D'autre part, Diego a encore à lutter contre de jeunes exaltés
français, amis de la fille de Sallanches, qui prétendent qu'il
n'y entend rien. Ramon étant mort d'une crise cardiaque, c'est
Diego qui va partir pour l'Espagne ; mais Nadine Sallanches
apprend indirectement qu'un piège est tendu. Et Marianne, qui
rêvait d'accompagner un jour Diego dans une Espagne
libre, poursuit Diego, dans l'espoir de l'avertir, s'il est
encore temps.
Commentaire :
Ce film est peut-être le plus linéaire de Resnais, sous
l'influence de sa première collaboration avec Jorge Semprún.
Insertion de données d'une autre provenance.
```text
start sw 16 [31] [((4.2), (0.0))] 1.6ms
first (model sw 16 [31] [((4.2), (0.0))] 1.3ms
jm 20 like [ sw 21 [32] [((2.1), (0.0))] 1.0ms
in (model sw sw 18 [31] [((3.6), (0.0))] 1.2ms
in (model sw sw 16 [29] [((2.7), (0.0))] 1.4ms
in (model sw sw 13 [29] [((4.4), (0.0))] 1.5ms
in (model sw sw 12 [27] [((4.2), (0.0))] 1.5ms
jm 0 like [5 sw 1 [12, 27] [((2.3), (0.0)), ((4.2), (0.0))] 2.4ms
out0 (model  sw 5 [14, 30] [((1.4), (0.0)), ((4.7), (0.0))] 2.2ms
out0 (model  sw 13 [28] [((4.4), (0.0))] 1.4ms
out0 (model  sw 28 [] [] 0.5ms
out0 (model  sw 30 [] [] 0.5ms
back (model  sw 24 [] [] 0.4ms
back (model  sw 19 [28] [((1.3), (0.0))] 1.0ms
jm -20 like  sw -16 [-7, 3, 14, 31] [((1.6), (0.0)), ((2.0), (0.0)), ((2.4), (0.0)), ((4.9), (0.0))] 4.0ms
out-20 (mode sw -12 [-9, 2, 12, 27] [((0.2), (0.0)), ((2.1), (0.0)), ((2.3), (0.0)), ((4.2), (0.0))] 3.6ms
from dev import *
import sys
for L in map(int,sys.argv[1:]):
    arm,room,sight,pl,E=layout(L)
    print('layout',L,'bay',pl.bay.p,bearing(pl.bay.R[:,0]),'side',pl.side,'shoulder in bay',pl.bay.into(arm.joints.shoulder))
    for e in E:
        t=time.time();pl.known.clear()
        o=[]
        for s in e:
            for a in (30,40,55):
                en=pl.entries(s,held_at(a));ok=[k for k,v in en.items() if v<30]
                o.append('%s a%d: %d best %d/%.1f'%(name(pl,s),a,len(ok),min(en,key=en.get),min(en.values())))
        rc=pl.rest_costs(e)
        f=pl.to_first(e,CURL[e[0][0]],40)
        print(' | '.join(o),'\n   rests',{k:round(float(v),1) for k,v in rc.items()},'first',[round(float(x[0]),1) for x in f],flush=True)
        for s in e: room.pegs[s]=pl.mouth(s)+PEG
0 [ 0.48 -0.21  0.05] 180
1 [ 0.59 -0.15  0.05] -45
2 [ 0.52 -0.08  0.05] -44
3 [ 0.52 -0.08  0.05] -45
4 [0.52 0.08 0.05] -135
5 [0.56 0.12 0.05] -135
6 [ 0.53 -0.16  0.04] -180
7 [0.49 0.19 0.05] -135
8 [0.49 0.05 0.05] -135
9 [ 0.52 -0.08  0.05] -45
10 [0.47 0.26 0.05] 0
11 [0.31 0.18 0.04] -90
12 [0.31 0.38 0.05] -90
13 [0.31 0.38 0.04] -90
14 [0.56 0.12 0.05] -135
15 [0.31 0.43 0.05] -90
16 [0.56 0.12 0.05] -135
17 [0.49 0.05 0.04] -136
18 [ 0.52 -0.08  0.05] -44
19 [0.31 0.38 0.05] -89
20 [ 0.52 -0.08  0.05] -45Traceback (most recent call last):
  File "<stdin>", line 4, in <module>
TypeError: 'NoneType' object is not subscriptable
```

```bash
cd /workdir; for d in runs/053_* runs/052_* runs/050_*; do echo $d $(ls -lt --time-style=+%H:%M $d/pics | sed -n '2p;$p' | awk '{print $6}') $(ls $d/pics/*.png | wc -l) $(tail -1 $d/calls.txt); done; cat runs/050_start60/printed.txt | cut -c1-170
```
Alain Resnais déclara « Si on avait voulu faire un film sur
l'Espagne, il aurait mieux valu faire un documentaire ou lancer
une campagne de presse. Je veux dire que si le vrai but était
là, se réfugier derrière une fiction serait une lâcheté. Ce qui
ne signifie pas que la fiction n'ait pas un rôle à jouer. Quand
on voit la fureur que ce film a provoqué auprès du ministère de
l'intérieur espagnol (qui a exigé que le film soit retiré de la
compétition du Festival de Cannes 1966), j'avoue que je suis
surpris. Ils auraient normalement dû le laisser passer. »
Fiche technique :
Titre : La Guerre est Finie
Réalisation : Alain Resnais
Scénario et dialogues : Jorge Semprún
Photo : Sacha Vierny
Décors : Jacques Saulnier
Musique : Giovanni Fusco
Montage : Eric Pluet
Durée : 121 minutes
Genre : Drame
Noir et Blanc
Sortie en salles en France : 11 avril 1966
Première sortie mondiale : 1966
Distribution :
Yves Montand : Diego Mora
Ingrid Thulin : Marianne
Geneviève Bujold : Nadine Sallanches
Jean Bouise : Ramon
Paul Crauchet : Roberto
Dominique Rozan : Jude
Anouk Ferjac : Marie Jude
Bernard Fresson : André Sarlat
Yvette Etiévant : Yvette
Michel Piccoli : inspecteur des douanes
Jean Dasté : responsable
Gérard Séty : Bill
Jacques Rispal: Manolo
Annie Fargue: Agnès
Catherine De Seyne : Jeanine
José-Maria Flotats: Miguel
Jean-François Rémi : Juan
Roland Monod: Antoine
Marcel Cuvelier : inspecteur Chardin
Gérard Lartigau : chef du groupe AR
Marie Mergey : Mme Lopez
Françoise Bertin : Carmen
Laurence Badie : Bernadette Pluvier
Antoine Bourseiller: homme du wagon-restaurant
Claire Duhamel : femme du wagon-restaurant
Martine Vatel : étudiante
Antoine Vitez: employé Air France
Jacques Wallet : CRS
Pierre Decazes : employé SNCF
Pierre Leproux: homme en blouse blanche
R.J. Chauffard: ivrogne (sous le nom de "R.J. Chauffar")
Jean Bolo : agent de police
Pierre Barbaud : client du café
John Larroquette : étudiant
Roger Pelletier : inspecteur des douanes
Jacques Rolnard : Pierrot
Fylgia Zadig : hôte réunion clandestine
Sissi Kaisser : militante espagnole
Laure Paillette: vieille dame dans l'escalier.
Jorge Semprun : voix (non crédité)
Lyne Chardonnet : jolie fille blonde (non créditée)
Jean-Pierre Kerien : Chardin
Récompenses :
Il obtient le prix Louis-Delluc en 1966, le prix Luis-Buñuel
des journalistes espagnols (Cannes 1966), le prix de la FIPRESCI, un
prix au Festival de Karlovy Vary (1966), le prix du meilleur
film étranger 1968 des critiques de New York.